As for "all the studies" that demonstrate non-materialism... from Ron's article, it seems that the "good" ones show very slight affects. In any case, what's so difficult to prove? Is all paranormal activity too vague and/or unpredictable? Are all psychics necessarily hit or miss? Do psychic abilities arise in pristine form only when you're not really trying?... or when nobody's looking? Well, what sort of test do you believe could conclusively prove "non-materialism"? If you can't think of something, but still cling to the idea that people can, say, know someone elses' conversation before it happens... tell me why anyone should lend you any credulity.
"I'm very curious -- what are these experiences that you have had that you "cannot explain" but would be very foolish to attribute to the "paranormal"?"
Not Andrew - but i would say that attributing just about any strange experience to the paranormal (as that word is commonly understood) is foolish. Unless you want to redefine "paranormal" to mean "something that causes difficult-to-explain phenomena". It is not just "naive materialism" to be skeptical about tall claims. You can't do science if your answer to everything is that understanding it falls beyond "human ken". Sure, we may be lacking in tools to explain all kinds of things just now but there was a time when common natural phenomena were believed to have a supernaturnal cause.
Matthew Comer writes: "Unless I am reading incorrectly, Randi and his team get to decide what is evidence and what is not, this is not judged by some sort of third parties."

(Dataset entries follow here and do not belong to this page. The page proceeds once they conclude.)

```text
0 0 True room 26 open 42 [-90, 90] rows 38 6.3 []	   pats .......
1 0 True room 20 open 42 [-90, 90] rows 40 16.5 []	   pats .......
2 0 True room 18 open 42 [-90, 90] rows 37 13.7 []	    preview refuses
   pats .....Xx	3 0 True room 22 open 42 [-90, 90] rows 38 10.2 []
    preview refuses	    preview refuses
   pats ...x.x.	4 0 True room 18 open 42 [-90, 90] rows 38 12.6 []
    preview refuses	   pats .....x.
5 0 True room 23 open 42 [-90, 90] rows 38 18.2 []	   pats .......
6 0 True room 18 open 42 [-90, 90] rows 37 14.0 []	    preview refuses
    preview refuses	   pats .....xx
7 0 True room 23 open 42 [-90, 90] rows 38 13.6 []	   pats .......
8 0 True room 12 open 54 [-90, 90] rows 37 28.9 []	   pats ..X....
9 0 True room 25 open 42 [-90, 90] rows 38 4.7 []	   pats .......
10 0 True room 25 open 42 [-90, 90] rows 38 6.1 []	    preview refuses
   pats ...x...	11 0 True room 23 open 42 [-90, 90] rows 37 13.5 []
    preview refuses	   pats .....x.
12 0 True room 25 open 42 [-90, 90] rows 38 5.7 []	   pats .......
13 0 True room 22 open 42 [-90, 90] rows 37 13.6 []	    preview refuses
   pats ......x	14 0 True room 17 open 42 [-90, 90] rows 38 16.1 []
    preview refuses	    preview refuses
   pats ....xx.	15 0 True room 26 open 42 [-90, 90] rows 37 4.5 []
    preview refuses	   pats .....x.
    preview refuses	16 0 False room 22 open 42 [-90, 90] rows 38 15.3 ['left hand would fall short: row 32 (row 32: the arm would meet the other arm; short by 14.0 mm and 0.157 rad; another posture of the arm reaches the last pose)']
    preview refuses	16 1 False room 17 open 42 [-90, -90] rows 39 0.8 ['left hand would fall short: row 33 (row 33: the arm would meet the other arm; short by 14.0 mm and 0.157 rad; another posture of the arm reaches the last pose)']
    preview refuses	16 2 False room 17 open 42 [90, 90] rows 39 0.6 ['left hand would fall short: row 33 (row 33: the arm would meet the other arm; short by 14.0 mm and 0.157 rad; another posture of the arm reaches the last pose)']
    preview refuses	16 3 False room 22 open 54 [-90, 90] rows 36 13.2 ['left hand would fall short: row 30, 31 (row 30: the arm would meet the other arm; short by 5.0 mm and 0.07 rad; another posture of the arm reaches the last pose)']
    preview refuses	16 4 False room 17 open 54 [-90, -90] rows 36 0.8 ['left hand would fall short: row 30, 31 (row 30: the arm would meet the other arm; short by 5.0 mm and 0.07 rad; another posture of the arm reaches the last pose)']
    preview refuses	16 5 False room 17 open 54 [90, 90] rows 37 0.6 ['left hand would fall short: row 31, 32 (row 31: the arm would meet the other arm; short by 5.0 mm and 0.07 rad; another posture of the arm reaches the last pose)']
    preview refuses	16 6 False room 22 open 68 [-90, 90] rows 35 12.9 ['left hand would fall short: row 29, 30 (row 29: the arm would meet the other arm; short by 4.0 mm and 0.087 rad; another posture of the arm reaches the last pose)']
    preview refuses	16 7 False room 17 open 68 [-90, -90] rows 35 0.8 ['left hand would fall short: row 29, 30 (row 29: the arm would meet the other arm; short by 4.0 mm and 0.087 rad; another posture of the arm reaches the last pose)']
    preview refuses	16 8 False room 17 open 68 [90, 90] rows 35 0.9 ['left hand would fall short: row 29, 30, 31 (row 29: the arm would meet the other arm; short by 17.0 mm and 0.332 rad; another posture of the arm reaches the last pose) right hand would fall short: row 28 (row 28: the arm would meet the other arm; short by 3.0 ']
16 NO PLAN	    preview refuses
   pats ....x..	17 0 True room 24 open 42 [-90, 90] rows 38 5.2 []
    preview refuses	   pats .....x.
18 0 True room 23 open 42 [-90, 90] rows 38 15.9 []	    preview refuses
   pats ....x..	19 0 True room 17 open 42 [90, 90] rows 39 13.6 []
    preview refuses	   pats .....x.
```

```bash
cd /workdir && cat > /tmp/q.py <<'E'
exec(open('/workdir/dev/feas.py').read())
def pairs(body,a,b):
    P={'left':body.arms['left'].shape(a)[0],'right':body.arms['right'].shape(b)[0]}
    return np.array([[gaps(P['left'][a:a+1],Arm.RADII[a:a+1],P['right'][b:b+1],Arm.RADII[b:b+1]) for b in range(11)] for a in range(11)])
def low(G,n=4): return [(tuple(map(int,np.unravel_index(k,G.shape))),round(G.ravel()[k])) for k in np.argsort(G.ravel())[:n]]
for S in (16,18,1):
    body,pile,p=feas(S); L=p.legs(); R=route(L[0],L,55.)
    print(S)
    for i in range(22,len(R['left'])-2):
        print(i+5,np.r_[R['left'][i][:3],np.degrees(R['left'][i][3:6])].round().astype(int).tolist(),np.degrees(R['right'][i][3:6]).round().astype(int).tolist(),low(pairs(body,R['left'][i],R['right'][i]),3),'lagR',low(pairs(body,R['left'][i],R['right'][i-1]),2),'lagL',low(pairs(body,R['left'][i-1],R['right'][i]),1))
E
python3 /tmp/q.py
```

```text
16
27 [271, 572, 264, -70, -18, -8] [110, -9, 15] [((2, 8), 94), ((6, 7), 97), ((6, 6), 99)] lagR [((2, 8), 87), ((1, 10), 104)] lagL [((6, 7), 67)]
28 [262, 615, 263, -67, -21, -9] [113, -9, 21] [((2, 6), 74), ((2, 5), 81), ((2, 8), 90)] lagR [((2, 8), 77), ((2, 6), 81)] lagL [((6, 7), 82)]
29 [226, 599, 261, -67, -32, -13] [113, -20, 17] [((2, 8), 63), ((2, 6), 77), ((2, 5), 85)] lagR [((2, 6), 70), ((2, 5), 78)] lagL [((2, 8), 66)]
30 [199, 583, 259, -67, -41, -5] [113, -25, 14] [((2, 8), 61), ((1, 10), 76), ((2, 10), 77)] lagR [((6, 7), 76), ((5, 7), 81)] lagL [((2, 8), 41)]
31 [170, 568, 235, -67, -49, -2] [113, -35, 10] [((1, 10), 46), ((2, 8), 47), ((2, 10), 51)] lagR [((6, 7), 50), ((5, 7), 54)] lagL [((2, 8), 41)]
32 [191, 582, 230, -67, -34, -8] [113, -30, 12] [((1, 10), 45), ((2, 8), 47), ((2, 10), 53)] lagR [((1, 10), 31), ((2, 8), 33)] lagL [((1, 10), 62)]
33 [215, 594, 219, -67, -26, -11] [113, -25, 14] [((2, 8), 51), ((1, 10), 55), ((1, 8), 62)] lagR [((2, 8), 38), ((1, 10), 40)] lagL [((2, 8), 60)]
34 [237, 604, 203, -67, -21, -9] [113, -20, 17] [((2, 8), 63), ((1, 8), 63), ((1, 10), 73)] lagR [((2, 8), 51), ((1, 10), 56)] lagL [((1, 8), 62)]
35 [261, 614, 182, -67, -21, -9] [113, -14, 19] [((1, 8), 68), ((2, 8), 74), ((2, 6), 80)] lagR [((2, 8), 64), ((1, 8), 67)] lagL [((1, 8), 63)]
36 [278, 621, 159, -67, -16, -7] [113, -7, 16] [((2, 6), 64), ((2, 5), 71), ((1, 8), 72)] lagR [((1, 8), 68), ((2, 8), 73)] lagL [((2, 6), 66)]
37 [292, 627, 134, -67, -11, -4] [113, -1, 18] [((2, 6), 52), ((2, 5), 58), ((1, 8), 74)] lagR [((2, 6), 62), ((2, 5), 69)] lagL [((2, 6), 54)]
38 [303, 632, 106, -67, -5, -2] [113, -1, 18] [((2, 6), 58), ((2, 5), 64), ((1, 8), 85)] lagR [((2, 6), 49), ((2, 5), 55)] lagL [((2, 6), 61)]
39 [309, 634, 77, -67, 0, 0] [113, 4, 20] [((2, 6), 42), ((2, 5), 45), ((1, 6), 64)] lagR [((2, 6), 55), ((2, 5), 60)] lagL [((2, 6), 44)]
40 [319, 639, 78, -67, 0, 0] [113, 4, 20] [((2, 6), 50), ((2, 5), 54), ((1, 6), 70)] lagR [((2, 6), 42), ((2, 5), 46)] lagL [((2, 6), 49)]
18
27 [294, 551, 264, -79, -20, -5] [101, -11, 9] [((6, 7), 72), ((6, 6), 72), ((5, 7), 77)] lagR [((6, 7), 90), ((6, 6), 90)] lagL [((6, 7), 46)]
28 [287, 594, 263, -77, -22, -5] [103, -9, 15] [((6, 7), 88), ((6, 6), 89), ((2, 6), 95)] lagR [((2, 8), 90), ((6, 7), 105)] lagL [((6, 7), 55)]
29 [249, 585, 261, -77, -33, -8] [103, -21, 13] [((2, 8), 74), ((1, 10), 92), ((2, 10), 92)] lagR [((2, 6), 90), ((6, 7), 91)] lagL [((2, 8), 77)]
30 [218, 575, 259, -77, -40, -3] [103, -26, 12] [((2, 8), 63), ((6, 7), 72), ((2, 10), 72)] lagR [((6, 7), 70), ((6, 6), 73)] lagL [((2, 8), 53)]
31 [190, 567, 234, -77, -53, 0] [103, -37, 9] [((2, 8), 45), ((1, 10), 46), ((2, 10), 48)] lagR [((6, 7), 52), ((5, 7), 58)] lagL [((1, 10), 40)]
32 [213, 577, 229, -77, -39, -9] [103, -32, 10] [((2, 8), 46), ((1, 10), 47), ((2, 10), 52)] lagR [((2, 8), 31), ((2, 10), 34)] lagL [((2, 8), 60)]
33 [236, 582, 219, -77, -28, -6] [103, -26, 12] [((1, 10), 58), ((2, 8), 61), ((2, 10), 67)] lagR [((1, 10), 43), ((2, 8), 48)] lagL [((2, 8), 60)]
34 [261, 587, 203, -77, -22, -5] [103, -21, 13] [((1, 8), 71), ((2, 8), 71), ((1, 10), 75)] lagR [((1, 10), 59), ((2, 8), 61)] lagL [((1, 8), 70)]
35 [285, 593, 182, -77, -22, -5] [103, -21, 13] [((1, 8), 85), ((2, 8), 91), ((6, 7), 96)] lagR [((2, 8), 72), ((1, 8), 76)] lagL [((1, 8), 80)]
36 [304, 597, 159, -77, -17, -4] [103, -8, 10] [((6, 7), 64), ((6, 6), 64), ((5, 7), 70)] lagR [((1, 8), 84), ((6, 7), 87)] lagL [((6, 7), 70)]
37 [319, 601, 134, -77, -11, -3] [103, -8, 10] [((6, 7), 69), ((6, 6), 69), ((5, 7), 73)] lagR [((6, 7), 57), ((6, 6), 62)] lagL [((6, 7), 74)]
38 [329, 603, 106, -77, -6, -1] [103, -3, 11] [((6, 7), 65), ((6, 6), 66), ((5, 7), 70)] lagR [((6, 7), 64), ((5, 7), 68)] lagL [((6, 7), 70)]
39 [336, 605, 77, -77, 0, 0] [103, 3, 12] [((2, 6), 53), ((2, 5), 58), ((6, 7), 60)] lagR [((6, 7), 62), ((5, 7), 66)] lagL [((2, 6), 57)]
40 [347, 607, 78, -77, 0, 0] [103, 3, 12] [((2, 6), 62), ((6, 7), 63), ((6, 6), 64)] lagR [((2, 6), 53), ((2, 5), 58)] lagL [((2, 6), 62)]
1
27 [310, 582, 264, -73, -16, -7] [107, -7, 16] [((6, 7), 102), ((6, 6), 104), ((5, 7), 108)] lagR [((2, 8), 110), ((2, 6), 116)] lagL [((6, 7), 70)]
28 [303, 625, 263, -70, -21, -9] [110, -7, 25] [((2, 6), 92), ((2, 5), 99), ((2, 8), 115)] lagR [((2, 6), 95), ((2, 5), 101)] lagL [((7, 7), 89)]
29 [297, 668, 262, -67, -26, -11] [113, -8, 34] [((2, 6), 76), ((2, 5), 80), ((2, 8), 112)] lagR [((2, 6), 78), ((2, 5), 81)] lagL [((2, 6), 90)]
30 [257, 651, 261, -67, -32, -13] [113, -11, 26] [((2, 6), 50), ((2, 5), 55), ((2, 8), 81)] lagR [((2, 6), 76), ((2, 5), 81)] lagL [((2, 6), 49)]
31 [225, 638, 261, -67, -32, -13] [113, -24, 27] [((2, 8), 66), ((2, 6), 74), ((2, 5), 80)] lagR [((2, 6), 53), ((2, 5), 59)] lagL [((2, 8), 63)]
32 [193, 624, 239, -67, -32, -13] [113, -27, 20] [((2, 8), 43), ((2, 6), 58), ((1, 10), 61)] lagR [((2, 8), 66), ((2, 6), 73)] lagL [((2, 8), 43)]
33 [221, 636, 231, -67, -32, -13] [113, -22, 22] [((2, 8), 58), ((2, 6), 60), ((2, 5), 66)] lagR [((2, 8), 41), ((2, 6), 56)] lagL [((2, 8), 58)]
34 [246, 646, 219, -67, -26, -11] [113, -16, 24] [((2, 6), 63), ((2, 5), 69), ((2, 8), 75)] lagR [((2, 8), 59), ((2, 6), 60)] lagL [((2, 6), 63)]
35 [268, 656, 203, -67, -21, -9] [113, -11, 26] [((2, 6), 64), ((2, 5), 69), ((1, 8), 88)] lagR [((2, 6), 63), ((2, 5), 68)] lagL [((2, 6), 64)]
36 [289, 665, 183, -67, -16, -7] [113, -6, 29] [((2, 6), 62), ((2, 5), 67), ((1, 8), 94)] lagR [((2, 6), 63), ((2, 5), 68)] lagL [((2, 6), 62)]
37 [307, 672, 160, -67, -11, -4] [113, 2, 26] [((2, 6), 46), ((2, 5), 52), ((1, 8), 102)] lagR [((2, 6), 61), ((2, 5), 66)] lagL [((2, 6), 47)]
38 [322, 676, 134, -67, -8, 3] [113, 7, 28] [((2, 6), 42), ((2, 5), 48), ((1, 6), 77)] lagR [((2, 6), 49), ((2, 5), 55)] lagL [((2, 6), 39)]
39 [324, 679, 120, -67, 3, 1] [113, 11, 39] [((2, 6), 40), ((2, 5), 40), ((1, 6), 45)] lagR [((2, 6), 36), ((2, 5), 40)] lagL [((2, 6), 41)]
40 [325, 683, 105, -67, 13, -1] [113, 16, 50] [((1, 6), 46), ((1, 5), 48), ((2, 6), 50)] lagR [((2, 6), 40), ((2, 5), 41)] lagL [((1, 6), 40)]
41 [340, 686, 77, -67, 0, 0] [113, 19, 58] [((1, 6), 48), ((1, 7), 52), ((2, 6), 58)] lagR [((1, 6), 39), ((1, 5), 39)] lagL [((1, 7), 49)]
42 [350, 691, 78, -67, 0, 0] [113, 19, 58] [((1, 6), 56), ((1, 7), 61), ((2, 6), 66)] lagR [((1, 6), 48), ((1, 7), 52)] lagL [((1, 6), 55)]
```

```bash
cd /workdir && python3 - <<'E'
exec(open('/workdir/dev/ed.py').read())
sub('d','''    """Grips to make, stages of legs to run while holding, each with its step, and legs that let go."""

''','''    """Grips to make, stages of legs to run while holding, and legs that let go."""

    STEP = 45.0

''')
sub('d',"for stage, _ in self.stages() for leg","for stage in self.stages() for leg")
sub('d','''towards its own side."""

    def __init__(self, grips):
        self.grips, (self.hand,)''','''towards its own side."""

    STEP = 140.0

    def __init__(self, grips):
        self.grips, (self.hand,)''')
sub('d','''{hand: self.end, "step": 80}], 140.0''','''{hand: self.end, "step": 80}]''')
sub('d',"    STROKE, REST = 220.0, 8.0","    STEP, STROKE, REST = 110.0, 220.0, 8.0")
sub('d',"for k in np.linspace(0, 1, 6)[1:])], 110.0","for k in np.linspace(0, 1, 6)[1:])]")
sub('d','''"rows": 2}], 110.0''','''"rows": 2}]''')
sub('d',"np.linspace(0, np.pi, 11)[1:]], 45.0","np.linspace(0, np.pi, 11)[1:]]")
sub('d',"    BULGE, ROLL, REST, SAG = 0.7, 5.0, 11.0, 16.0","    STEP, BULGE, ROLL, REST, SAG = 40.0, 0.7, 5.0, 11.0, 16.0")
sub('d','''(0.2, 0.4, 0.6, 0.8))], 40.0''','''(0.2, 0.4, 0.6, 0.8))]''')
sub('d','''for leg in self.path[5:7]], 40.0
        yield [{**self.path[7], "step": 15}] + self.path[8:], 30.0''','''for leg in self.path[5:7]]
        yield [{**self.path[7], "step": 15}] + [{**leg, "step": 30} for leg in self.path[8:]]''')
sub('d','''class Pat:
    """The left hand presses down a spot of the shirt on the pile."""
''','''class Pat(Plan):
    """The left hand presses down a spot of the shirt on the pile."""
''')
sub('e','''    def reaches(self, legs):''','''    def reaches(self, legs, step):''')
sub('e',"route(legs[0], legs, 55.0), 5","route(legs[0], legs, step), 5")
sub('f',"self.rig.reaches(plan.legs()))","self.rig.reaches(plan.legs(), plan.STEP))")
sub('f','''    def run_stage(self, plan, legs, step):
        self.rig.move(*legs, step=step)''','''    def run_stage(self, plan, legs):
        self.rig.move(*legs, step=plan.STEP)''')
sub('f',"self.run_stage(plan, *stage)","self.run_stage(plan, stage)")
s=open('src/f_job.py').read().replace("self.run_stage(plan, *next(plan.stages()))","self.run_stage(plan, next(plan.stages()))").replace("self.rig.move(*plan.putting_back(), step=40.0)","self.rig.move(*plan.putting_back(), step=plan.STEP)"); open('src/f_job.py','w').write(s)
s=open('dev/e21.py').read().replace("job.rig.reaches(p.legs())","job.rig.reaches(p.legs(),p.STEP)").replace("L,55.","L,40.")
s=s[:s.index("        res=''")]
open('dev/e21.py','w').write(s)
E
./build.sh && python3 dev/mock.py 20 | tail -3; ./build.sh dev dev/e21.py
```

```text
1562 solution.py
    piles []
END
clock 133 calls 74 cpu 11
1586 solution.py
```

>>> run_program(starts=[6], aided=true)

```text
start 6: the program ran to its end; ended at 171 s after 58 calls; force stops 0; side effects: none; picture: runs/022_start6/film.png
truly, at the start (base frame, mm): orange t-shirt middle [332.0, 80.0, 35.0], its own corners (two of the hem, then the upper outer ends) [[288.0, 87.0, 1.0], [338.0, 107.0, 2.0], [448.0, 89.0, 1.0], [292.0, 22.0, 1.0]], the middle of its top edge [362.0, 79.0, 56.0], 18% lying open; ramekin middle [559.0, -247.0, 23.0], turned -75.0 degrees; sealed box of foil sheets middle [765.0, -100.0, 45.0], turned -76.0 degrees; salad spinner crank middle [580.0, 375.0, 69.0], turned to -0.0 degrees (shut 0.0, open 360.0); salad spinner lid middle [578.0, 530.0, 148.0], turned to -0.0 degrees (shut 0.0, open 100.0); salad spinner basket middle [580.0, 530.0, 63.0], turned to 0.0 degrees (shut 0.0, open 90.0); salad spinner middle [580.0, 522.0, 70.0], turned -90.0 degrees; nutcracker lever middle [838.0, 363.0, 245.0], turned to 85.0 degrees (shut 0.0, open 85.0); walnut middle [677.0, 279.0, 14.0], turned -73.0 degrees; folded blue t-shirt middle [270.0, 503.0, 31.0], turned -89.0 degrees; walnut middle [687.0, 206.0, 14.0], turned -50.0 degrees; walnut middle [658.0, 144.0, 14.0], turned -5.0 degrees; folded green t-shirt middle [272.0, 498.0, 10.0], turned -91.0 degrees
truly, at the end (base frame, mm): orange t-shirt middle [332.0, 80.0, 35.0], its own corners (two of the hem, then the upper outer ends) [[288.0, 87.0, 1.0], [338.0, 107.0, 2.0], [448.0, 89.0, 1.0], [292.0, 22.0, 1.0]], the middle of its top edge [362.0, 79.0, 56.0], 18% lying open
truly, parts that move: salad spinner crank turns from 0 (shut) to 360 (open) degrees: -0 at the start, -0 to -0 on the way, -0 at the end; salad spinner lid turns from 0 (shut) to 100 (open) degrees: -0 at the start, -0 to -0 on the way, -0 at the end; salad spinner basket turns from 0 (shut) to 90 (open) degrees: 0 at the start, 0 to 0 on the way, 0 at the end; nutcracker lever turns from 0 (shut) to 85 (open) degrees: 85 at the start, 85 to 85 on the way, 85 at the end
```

There are third parties, and the definition of what would be evidence is decided on in advance by all concerned. There has to be some control here, because $1 million is at stake. If someone passed under agreed conditions, and Randi failed to pay as agreed, the "true psychic" could sue for breach of contract and win. You might not take that seriously, but Randi is not stupid and neither are his lawyers.
But no, the prize does not apply to statistical meta-studies. A person must do a live demonstration of their claimed ability.
And of course it is, in part, a publicity stunt. A highly successful one; because it is also a contract the Randi people would have to pay on if anyone took them up on it and won. How odd that no one has. What great publicity for reason that they have not.
But if you think Randi has a rigged test, how would you, if you were putting $1 million on the line, design the protocols? National Enquirer standards?
--Mona--
Andy D. writes: "but the million dollar challenge is open to studies with involved statistical analyses too."
Is it? You could be right, but I thought Randi required an on-site demonstration of some sort.
--Mona--
Mona,
from the descriptions I've read on the site, it's not exactly clear how more involved studies might be handled... but from what I've seen, Randi can be accomodating. He was on a 20/20 special a short while back where he put his million on the line for a homeopathy study.